At the page you linked, This is the cabinet scraper people have described here.

The other things include planes, gouges, draw-knives, spoke shaves, and a variety of other tools.

Scrapers and gouges are commonly used tools, especially by instrument builders. The disadvantage of this particular scraper is that it only works really well on flat surfaces. The scraper is held perpendicular to the surface while being drawn (usually pulled) across the surface. Since the standard scraper is flat and stiff, it only "draws a line" on a curved (convex) surface.

An old double-edge razor blade (bare between the fingers) can be used in the same way, but is flexible enough that you can curve the tool so that with a very slight inclination to a surface with a large enough convex radius you can "fit the curve" and get sufficient scraping effect to remove a surface finish or small amounts of wood quite smoothly, and is a tool I've used for "cleaning up" nooks and crannies.

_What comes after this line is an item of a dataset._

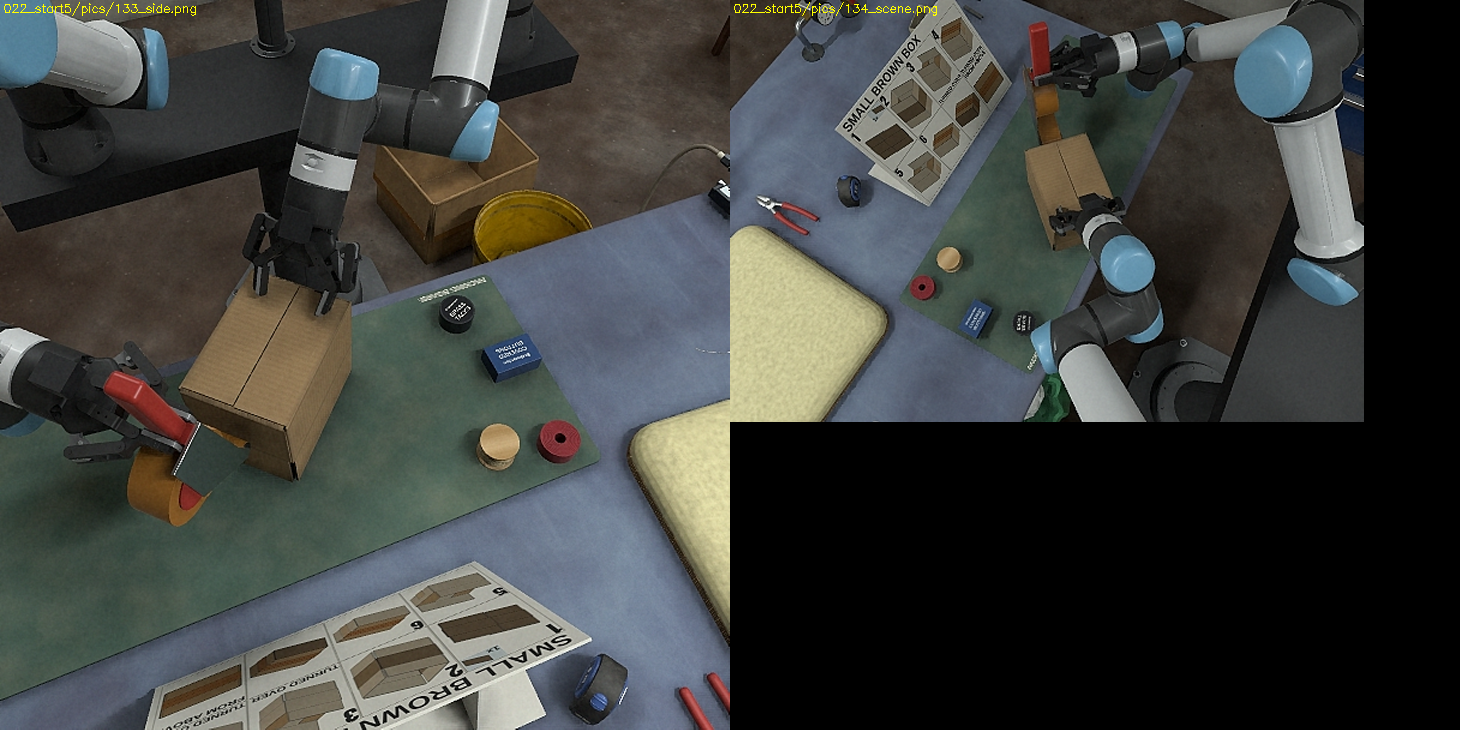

Unfortunately I'm not sure anyone still makes them, and they're almost impossible to find to buy.

A strip of steel "strapping" of the sort once used for bundling large packages could be sharpened just by grinding a sharp square edge to make a similar "conformal scraper," but nobody uses the steel stuff anymore and the plastic straps now available certainly aren't useful. An old clock spring from a large clock would be a treasure for anyone who needs to make this kind of scraper; but who's got a "wind-up" clock to spare?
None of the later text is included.